The region's greenhouse operators are looking beyond the federal government's Temporary Foreign Workers Program to give them better access to long-term employees from the world's hotter regions who can bring their skills, work ethic and heat tolerance to the hothouse capital of Western Canada.

Red Hat Co-operative Ltd. includes 50 greenhouse operators in the Medicine Hat/Redcliff area, and they now package their produce in a new 55,000-square-foot warehouse. They distribute their produce in Canada and the United States under the Red Hat name, and have increased production significantly, with more growth potential ahead.

"That's one industry that's poised for significant growth," Grover said of the greenhouse sector, adding it could produce a few hundred new jobs if there's a sustainable flow of new workers.

The agri-food and agriculture-processing businesses have remained steady in southern Alberta for the most part, but how they do in 2010 will depend somewhat on a long, dry and warm fall, thanks to crops delayed by a cool, wet June.

Farms in southwest Saskatchewan were more severely affected than those closer to Medicine Hat, in most cases, but that will still affect the farm-supply sector, which won't be moving as much equipment from its lots this year, thanks to the flooding setback and reduced farm cash flows.

Building permits

Development-wise, 2009 and early 2010 were neither strong nor horrible for the 'Hat.

City building-permit values for 2009 dropped to $93.2 million, down from $108.4 million in 2008. New-home construction fell from 376 to 138 units.

On the bright side, new-home starts for the first half of 2010 hit 114, more than double the 53 for the same period in the first half of 2009.

As well, the province recently committed to a $200 million plan to upgrade and expand the city's regional hospital. That project will create a construction boom when it's in full steam in 2012.

The average selling price for residential property sold in Medicine Hat in June 2010 was just over $241,000, according to the Medicine Hat Real Estate Board.

Commercial lease rates in the city vary significantly as they have in the past, with downtown rates usually well below the $30 and higher per-square-foot rates that accompany newer development in highway commercial corridors in the city's popular southeast sector.

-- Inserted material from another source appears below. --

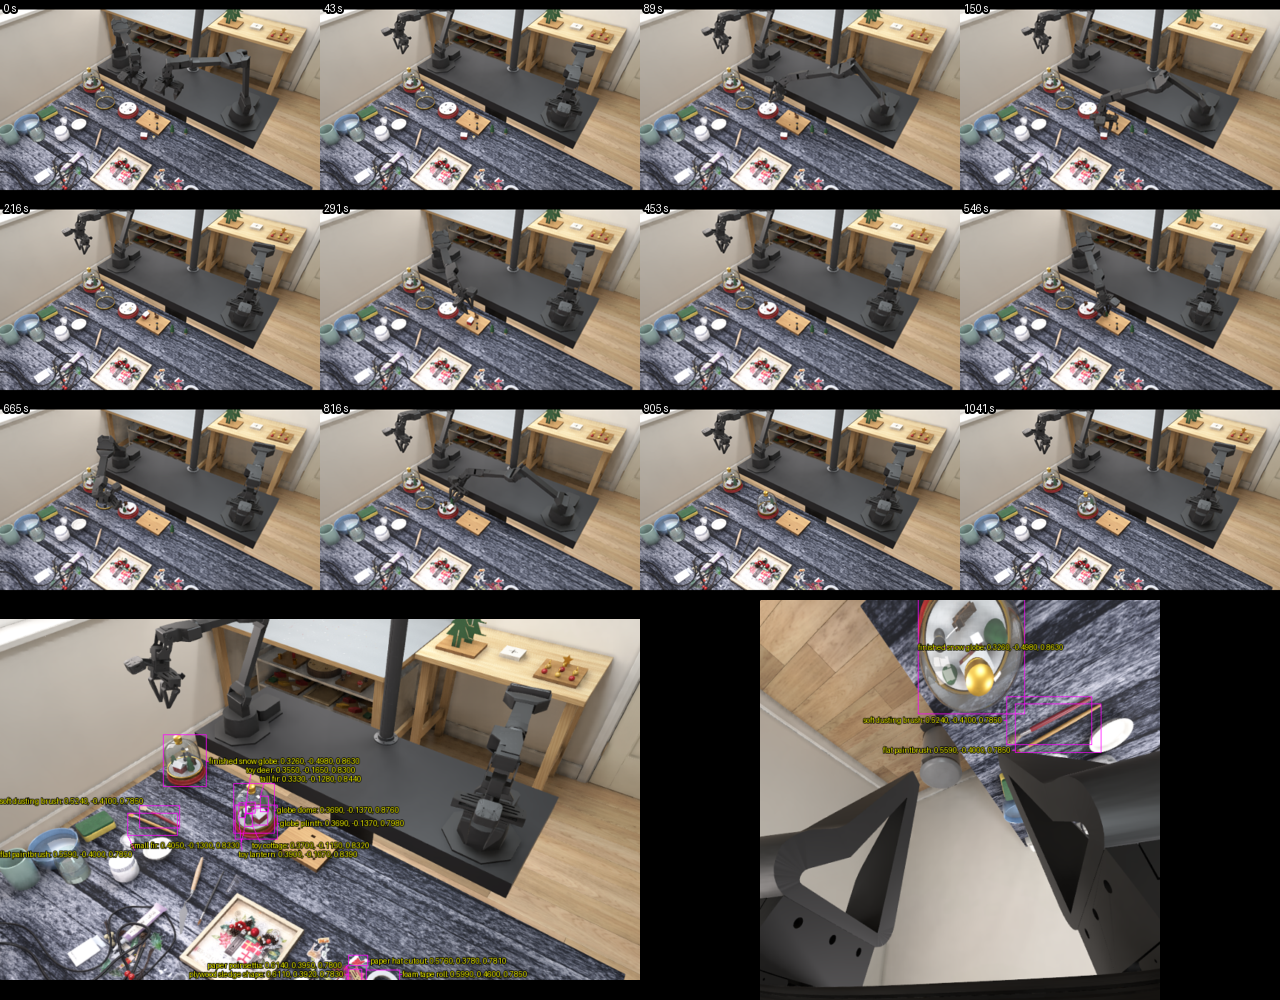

The city continues to chase downtown revitalization, and its initial focus is on the 600 block of Second Street SE, which planners envision as a site for trendy restaurants, art galleries, coffee shops and a greater pedestrian focus.

Military

Progess has also been seen in industries such as defence contracting and training, helped in part by the city's proximity to Canadian Forces Base Suffield, which prepares British and Canadian troops for duty in Afghanistan. Normally the arid semi-desert resembles the terrain of the battle zone halfway around the world. This year it has just been much greener - perhaps a harbinger of the direction the local economy is heading in.